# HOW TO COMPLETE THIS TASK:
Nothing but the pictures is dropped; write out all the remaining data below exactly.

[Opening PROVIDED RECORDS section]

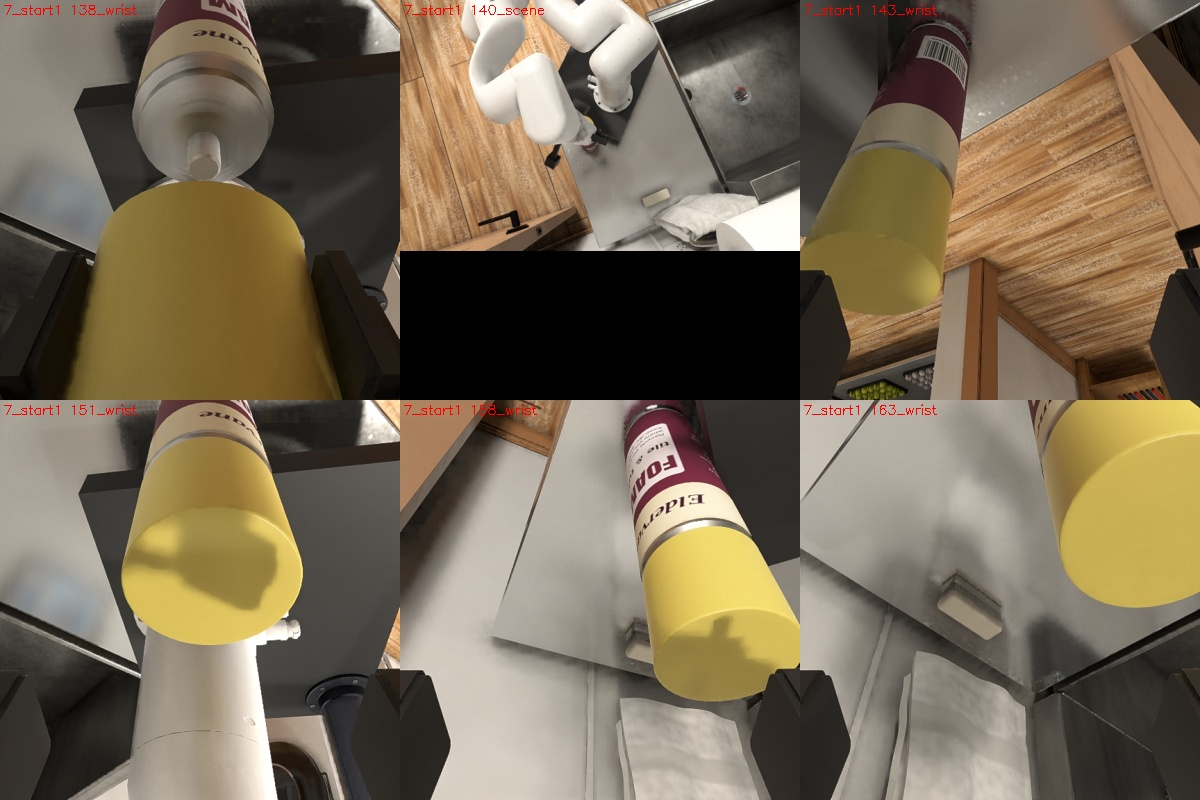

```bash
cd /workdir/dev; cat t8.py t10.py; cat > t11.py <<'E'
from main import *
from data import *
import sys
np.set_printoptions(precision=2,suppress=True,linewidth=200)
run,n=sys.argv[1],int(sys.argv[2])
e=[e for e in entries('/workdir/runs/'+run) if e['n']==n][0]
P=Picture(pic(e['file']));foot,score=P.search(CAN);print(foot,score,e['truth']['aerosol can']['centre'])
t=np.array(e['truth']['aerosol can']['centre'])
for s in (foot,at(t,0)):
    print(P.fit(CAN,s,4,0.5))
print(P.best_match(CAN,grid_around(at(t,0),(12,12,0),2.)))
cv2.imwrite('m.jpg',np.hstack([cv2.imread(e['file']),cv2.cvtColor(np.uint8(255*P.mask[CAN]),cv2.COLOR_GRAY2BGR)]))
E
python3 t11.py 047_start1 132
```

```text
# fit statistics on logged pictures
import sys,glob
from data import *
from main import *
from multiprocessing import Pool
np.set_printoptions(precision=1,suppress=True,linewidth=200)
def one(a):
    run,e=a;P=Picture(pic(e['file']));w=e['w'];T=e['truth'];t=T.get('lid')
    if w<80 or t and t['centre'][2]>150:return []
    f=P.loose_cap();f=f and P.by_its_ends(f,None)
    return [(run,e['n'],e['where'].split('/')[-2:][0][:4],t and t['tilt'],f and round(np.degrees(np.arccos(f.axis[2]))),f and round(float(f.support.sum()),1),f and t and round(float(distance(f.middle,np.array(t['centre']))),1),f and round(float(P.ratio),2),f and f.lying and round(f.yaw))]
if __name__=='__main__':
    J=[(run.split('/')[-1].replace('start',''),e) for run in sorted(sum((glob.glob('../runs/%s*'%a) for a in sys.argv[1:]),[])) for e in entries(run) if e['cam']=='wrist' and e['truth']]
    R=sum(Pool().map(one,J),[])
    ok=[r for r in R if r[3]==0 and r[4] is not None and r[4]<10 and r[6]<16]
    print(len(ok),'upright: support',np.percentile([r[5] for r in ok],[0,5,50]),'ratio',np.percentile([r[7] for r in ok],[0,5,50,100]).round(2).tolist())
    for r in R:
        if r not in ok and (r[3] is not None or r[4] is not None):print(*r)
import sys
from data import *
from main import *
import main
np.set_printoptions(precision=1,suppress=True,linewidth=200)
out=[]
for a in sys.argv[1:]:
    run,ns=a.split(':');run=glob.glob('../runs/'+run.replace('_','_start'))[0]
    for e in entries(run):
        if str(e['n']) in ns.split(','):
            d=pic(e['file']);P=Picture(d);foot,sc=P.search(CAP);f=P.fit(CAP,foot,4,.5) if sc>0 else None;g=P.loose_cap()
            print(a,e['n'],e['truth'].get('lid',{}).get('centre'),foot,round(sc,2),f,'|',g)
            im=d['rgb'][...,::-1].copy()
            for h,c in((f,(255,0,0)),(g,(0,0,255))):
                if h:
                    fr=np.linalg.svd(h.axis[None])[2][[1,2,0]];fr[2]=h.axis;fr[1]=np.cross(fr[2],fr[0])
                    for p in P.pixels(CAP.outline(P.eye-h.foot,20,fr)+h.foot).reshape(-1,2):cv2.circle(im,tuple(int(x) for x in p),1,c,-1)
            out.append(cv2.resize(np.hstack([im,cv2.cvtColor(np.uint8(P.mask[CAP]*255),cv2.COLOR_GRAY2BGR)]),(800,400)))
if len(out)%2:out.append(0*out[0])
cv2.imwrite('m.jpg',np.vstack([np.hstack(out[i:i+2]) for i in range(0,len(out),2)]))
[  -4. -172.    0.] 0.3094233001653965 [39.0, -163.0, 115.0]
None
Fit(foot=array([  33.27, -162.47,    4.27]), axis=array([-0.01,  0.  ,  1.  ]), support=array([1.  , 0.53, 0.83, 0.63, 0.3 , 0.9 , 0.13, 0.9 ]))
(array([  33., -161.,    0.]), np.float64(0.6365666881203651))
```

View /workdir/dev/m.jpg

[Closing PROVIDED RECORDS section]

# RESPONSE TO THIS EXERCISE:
```bash
cd /workdir/dev; cat t8.py t10.py; cat > t11.py <<'E'
from main import *
from data import *
import sys
np.set_printoptions(precision=2,suppress=True,linewidth=200)
run,n=sys.argv[1],int(sys.argv[2])
e=[e for e in entries('/workdir/runs/'+run) if e['n']==n][0]
P=Picture(pic(e['file']));foot,score=P.search(CAN);print(foot,score,e['truth']['aerosol can']['centre'])
t=np.array(e['truth']['aerosol can']['centre'])
for s in (foot,at(t,0)):
    print(P.fit(CAN,s,4,0.5))
print(P.best_match(CAN,grid_around(at(t,0),(12,12,0),2.)))
cv2.imwrite('m.jpg',np.hstack([cv2.imread(e['file']),cv2.cvtColor(np.uint8(255*P.mask[CAN]),cv2.COLOR_GRAY2BGR)]))
E
python3 t11.py 047_start1 132
```

```text
# fit statistics on logged pictures
import sys,glob
from data import *
from main import *
from multiprocessing import Pool
np.set_printoptions(precision=1,suppress=True,linewidth=200)
def one(a):
    run,e=a;P=Picture(pic(e['file']));w=e['w'];T=e['truth'];t=T.get('lid')
    if w<80 or t and t['centre'][2]>150:return []
    f=P.loose_cap();f=f and P.by_its_ends(f,None)
    return [(run,e['n'],e['where'].split('/')[-2:][0][:4],t and t['tilt'],f and round(np.degrees(np.arccos(f.axis[2]))),f and round(float(f.support.sum()),1),f and t and round(float(distance(f.middle,np.array(t['centre']))),1),f and round(float(P.ratio),2),f and f.lying and round(f.yaw))]
if __name__=='__main__':
    J=[(run.split('/')[-1].replace('start',''),e) for run in sorted(sum((glob.glob('../runs/%s*'%a) for a in sys.argv[1:]),[])) for e in entries(run) if e['cam']=='wrist' and e['truth']]
    R=sum(Pool().map(one,J),[])
    ok=[r for r in R if r[3]==0 and r[4] is not None and r[4]<10 and r[6]<16]
    print(len(ok),'upright: support',np.percentile([r[5] for r in ok],[0,5,50]),'ratio',np.percentile([r[7] for r in ok],[0,5,50,100]).round(2).tolist())
    for r in R:
        if r not in ok and (r[3] is not None or r[4] is not None):print(*r)
import sys
from data import *
from main import *
import main
np.set_printoptions(precision=1,suppress=True,linewidth=200)
out=[]
for a in sys.argv[1:]:
    run,ns=a.split(':');run=glob.glob('../runs/'+run.replace('_','_start'))[0]
    for e in entries(run):
        if str(e['n']) in ns.split(','):
            d=pic(e['file']);P=Picture(d);foot,sc=P.search(CAP);f=P.fit(CAP,foot,4,.5) if sc>0 else None;g=P.loose_cap()
            print(a,e['n'],e['truth'].get('lid',{}).get('centre'),foot,round(sc,2),f,'|',g)
            im=d['rgb'][...,::-1].copy()
            for h,c in((f,(255,0,0)),(g,(0,0,255))):
                if h:
                    fr=np.linalg.svd(h.axis[None])[2][[1,2,0]];fr[2]=h.axis;fr[1]=np.cross(fr[2],fr[0])
                    for p in P.pixels(CAP.outline(P.eye-h.foot,20,fr)+h.foot).reshape(-1,2):cv2.circle(im,tuple(int(x) for x in p),1,c,-1)
            out.append(cv2.resize(np.hstack([im,cv2.cvtColor(np.uint8(P.mask[CAP]*255),cv2.COLOR_GRAY2BGR)]),(800,400)))
if len(out)%2:out.append(0*out[0])
cv2.imwrite('m.jpg',np.vstack([np.hstack(out[i:i+2]) for i in range(0,len(out),2)]))
[  -4. -172.    0.] 0.3094233001653965 [39.0, -163.0, 115.0]
None
Fit(foot=array([  33.27, -162.47,    4.27]), axis=array([-0.01,  0.  ,  1.  ]), support=array([1.  , 0.53, 0.83, 0.63, 0.3 , 0.9 , 0.13, 0.9 ]))
(array([  33., -161.,    0.]), np.float64(0.6365666881203651))
```

View /workdir/dev/m.jpg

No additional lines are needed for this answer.